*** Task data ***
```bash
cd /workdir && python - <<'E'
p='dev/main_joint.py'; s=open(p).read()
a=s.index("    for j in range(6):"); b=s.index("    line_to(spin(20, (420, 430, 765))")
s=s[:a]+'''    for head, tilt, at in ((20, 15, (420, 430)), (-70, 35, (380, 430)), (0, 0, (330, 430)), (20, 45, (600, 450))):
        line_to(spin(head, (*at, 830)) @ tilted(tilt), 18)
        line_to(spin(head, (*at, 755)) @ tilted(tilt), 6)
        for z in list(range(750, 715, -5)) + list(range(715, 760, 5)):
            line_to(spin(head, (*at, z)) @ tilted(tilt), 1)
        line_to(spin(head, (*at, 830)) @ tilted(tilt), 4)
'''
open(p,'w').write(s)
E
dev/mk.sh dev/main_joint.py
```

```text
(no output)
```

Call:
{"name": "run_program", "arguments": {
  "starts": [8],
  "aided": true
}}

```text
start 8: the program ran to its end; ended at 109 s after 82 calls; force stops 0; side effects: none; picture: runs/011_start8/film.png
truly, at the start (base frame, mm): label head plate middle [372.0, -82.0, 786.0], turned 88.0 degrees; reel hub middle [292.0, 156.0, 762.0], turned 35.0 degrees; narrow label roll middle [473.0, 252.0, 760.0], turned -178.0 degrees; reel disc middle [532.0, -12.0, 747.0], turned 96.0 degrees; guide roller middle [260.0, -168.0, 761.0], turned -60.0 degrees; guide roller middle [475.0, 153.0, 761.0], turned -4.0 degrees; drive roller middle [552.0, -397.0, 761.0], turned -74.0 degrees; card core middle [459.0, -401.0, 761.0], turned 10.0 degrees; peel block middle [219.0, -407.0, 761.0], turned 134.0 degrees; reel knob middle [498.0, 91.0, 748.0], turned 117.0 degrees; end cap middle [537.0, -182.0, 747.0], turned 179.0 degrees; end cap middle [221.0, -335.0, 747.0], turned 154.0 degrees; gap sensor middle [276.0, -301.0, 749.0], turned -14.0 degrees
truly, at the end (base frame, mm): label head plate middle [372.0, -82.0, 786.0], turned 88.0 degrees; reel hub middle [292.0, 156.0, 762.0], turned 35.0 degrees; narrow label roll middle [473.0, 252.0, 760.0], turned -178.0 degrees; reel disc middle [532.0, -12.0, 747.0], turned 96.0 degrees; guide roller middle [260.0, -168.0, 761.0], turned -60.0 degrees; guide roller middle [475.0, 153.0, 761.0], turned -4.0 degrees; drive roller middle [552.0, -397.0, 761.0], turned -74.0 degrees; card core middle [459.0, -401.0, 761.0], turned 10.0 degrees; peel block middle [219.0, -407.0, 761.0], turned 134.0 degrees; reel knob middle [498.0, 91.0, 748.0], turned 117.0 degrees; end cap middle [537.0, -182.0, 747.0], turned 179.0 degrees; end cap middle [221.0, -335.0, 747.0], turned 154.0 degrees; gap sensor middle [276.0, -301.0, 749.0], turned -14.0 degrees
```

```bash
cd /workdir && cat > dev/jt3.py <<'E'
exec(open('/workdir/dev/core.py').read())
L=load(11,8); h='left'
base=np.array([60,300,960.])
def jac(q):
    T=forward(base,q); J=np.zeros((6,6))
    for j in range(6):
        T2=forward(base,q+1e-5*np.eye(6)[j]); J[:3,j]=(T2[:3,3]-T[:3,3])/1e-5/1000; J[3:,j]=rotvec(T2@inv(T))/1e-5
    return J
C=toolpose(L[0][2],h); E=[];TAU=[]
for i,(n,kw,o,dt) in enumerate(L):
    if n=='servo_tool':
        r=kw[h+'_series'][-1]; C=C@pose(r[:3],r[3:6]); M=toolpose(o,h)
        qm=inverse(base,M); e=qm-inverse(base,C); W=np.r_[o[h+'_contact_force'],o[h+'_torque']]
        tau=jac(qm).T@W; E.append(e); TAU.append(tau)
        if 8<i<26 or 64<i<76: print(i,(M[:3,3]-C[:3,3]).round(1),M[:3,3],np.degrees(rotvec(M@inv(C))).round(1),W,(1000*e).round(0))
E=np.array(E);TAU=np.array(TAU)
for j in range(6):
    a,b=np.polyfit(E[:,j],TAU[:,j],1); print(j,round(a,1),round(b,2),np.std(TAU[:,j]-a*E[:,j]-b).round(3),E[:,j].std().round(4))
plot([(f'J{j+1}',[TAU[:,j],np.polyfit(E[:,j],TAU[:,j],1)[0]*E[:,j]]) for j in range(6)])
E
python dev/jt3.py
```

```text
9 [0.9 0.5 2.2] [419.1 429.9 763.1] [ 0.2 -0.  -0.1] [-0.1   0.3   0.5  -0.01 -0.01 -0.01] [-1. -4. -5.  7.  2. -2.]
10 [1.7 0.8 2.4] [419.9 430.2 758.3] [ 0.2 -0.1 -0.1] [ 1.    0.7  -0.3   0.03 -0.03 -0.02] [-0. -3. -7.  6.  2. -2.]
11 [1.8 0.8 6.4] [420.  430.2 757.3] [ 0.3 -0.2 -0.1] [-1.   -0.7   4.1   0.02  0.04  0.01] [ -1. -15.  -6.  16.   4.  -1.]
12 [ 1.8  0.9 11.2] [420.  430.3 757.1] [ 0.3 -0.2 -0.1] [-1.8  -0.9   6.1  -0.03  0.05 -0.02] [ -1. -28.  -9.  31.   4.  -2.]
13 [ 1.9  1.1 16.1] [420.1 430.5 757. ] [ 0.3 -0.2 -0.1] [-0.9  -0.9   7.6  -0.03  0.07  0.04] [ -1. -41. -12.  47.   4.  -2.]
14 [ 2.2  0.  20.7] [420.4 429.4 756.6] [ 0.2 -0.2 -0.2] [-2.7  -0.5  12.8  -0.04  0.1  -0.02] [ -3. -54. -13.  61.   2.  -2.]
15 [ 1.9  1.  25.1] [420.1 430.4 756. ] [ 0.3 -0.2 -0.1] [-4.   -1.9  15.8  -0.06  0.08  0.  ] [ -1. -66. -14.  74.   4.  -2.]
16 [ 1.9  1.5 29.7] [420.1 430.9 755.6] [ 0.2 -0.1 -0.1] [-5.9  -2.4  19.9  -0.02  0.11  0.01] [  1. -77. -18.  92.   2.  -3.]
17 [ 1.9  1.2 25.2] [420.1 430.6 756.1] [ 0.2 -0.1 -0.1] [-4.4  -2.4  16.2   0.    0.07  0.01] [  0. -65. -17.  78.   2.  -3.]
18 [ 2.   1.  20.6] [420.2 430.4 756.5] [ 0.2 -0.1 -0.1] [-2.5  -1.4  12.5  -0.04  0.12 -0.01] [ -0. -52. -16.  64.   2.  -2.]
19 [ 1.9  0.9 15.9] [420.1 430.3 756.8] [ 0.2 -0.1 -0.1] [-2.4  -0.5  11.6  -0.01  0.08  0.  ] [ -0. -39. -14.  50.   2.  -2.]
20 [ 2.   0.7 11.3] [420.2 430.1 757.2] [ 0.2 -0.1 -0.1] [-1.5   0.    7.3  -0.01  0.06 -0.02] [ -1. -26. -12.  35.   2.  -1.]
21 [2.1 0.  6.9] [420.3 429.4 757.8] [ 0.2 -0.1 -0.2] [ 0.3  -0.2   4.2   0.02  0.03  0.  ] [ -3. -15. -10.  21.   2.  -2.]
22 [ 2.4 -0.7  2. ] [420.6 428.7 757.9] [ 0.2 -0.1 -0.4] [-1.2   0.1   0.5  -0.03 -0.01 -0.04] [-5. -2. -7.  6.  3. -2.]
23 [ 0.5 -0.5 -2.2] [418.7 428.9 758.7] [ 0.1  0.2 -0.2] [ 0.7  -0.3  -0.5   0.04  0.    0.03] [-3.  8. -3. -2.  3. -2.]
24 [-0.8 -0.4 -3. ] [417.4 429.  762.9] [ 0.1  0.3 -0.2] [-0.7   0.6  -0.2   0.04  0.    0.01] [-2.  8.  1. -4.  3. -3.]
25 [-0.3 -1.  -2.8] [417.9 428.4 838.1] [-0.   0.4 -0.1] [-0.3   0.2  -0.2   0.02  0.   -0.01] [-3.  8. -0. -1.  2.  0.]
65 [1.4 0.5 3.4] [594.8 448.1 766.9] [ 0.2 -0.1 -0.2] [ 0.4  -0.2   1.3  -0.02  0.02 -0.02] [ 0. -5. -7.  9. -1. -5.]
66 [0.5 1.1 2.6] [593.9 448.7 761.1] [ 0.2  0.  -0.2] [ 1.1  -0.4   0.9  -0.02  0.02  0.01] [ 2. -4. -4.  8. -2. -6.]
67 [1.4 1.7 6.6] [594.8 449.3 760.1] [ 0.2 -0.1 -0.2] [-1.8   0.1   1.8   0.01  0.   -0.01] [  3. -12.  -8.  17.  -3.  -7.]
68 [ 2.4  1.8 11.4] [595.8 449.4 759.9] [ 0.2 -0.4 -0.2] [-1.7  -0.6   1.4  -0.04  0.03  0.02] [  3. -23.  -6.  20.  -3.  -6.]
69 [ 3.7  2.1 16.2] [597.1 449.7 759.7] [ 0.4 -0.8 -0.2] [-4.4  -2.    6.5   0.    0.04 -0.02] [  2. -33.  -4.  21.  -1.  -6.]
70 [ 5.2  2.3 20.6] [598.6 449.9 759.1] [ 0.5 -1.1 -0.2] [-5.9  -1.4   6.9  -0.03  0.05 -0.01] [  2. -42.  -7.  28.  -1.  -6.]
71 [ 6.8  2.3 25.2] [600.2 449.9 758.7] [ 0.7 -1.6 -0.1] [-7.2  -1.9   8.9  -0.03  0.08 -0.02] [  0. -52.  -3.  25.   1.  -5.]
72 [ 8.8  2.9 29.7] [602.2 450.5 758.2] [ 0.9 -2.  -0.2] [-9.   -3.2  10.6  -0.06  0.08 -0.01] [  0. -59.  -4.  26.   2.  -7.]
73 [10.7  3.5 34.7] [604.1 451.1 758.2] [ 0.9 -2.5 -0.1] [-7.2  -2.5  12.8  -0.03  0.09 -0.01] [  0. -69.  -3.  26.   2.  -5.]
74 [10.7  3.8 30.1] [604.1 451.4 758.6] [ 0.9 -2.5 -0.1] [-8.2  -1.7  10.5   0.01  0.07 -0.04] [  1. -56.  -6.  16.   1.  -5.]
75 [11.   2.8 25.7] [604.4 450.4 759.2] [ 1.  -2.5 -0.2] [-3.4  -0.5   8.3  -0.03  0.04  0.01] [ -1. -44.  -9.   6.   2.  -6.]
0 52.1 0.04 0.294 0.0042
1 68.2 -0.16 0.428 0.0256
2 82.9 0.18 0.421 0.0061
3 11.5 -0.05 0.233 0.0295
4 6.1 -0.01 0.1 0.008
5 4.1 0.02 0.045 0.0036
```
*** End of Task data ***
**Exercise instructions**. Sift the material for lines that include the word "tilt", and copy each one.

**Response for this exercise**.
s=s[:a]+'''    for head, tilt, at in ((20, 15, (420, 430)), (-70, 35, (380, 430)), (0, 0, (330, 430)), (20, 45, (600, 450))):
        line_to(spin(head, (*at, 830)) @ tilted(tilt), 18)
        line_to(spin(head, (*at, 755)) @ tilted(tilt), 6)
            line_to(spin(head, (*at, z)) @ tilted(tilt), 1)
        line_to(spin(head, (*at, 830)) @ tilted(tilt), 4)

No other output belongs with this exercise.